Il giornalismo era un bel mestiere. Invidiato, “beato lei dottore che gira il mondo e conosce tanta gente”. Illusione, ci sono giornalisti che non hanno lasciato il paesello e che non conoscono nessuno. Poi ci sono addirittura giornalisti che vivono come gli zombie di Romero o come i morti che camminano delle leggende e dei riti voodoo del caribe nero e creolo. Sarà l’imprinting di Minzolini, quel misto fra politica censurata e cronacaccia sangue-sesso-soldi, ma il Tg1 si porta sulle spalle una enorme responsabilità per quanto accaduto al campo Rom della Continassa. Poche ore prima della “fiaccolata di solidarietà” e della spedizione punitiva, il Tg1 (edizione delle 20,00 di sabato 10 dicembre) mandava in onda un servizio di Gian Mario Ricciardi che qui sintetizziamo: “La ragazza camminava spedita… viene seguita… un brivido di paura… caccia all’uomo… erano dei Paesi dell’est, puzzavano… uno dei due la stupra, l’altro rinuncia… i medici confermano… la rabbia del quartiere che ora chiede giustizia”. Non un dubbio, non una verifica, il cronista ci mette anche il carico della puzza (sudore? urina?).
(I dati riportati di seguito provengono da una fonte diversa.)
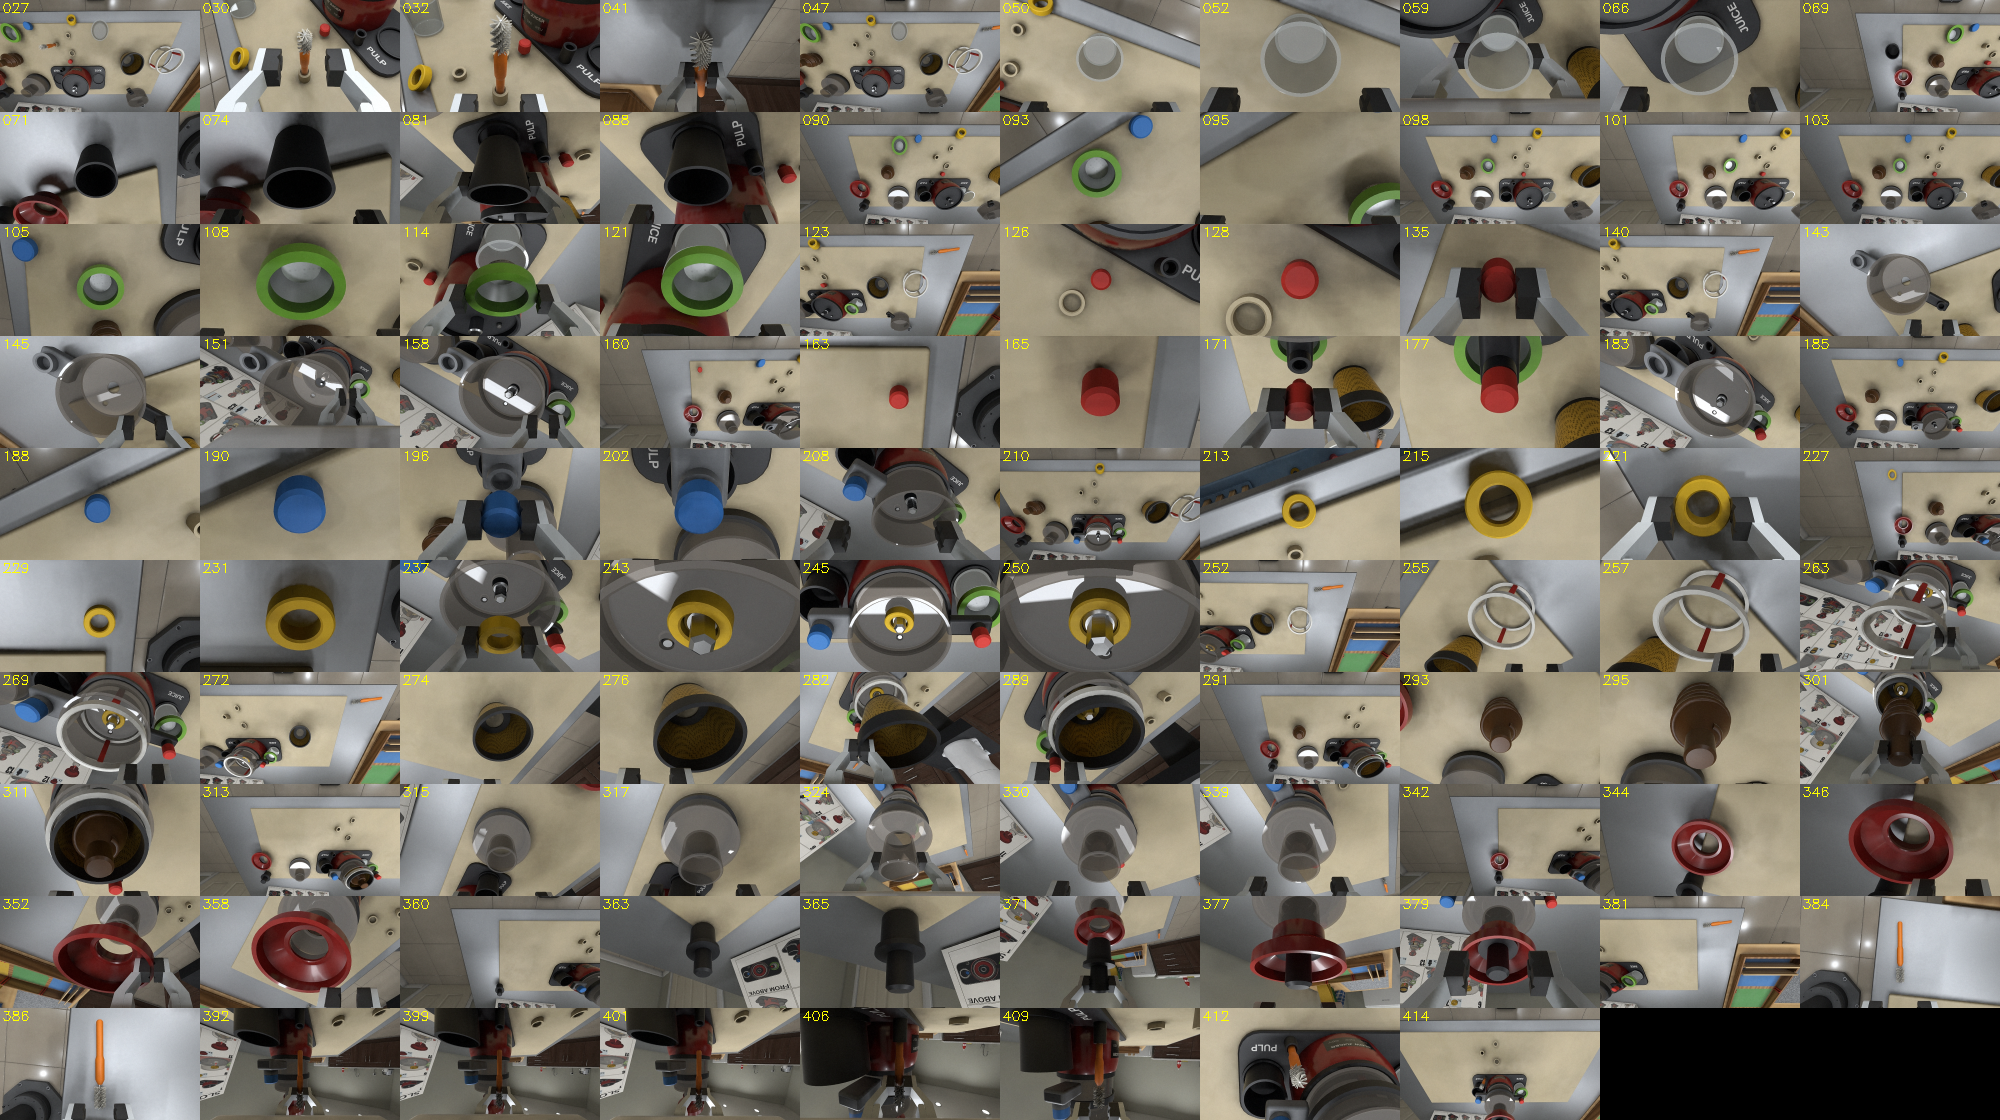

Non sappiamo l’identità delle fonti di Ricciardi (carabinieri, infermieri, poliziotti?) e nemmeno ci interessa. I giornalisti esistono apposta per non credere al primo che passa, nemmeno se porta il camice o le stellette. Ma a Ricciardi non imputiamo tanto di aver preso il bidone, quanto l’uso smodato di aggettivi, di puzze, di scenari con strade buie, terrori che corrono lungo la schiena, stupratori a tempo pieno defilati negli angoli e pronti a colpire. E a Ricciardi vogliamo anche ricordare che non è un cronista qualunque, di una piccola testata di quartiere e alla ricerca di notorietà: è un giornalista del Tg1, di quella che, nonostante i tentativi di distruzione, resta una voce del servizio pubblico.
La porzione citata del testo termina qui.